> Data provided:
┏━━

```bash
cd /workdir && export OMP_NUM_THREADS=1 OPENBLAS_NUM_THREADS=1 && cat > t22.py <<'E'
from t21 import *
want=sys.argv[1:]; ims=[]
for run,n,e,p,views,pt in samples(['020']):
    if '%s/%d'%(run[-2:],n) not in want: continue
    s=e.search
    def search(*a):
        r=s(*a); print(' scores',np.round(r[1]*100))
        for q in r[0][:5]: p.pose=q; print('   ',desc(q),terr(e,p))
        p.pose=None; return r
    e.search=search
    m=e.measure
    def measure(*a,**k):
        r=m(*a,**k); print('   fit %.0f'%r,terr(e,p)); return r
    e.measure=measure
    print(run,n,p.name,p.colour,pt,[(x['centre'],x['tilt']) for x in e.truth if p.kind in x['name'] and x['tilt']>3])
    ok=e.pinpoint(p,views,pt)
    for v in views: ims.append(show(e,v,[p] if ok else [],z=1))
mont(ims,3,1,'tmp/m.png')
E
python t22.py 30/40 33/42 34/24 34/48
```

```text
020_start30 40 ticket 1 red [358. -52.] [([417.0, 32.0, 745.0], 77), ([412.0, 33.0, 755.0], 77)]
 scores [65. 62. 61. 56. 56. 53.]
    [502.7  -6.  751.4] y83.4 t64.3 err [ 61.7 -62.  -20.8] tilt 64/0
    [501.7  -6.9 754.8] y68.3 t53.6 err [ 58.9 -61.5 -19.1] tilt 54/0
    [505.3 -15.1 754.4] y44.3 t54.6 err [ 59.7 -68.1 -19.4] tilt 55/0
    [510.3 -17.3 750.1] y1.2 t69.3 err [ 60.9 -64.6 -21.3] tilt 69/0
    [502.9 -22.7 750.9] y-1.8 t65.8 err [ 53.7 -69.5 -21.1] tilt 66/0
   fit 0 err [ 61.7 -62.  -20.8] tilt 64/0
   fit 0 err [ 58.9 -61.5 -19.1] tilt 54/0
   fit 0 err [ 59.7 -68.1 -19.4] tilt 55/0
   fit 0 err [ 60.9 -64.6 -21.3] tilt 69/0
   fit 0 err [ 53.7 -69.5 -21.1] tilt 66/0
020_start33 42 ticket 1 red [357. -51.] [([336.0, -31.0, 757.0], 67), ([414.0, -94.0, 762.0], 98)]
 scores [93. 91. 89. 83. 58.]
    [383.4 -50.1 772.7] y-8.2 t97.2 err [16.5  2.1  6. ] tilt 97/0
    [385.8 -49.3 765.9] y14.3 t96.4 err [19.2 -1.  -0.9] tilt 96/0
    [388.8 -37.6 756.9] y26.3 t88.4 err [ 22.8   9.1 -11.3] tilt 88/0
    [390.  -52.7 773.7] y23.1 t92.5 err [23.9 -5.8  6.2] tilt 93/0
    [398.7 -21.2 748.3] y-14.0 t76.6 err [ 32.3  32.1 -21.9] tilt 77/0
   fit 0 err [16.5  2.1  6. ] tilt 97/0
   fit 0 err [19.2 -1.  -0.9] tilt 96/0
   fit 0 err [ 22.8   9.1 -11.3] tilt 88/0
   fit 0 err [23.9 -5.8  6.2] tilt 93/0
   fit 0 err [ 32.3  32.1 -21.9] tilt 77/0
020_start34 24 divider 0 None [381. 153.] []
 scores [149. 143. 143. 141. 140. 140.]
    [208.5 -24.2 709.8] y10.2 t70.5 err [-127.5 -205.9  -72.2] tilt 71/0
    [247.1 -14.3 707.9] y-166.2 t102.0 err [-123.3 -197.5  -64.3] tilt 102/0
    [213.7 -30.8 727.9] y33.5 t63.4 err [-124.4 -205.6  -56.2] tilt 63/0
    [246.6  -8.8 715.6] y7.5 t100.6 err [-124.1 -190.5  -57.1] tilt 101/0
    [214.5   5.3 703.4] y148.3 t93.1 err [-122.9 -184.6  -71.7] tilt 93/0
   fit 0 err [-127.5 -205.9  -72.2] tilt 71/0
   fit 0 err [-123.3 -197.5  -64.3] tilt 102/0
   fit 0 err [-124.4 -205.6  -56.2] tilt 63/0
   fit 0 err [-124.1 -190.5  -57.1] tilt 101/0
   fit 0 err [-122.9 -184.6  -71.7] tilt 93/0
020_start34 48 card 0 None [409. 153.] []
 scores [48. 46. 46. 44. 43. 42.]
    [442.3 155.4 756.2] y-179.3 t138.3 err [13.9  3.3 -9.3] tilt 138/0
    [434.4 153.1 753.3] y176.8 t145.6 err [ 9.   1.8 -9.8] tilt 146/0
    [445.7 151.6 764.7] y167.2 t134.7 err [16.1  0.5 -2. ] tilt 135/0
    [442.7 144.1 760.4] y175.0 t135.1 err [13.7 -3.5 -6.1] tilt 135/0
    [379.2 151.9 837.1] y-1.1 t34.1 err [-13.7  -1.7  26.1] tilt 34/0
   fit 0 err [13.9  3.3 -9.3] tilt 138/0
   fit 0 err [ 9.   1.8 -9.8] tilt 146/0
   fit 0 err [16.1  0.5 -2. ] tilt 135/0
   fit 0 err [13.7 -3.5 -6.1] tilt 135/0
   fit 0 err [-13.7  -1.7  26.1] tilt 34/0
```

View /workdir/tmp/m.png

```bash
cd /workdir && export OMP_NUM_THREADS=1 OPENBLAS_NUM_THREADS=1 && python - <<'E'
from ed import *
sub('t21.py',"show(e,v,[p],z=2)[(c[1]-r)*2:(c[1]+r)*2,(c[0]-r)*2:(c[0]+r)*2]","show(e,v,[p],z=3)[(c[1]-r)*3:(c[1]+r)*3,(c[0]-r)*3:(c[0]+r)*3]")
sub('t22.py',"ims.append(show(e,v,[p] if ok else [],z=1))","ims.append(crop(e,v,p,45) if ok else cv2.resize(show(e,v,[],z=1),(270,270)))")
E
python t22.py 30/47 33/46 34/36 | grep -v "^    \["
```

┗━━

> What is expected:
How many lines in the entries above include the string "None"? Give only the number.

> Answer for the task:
3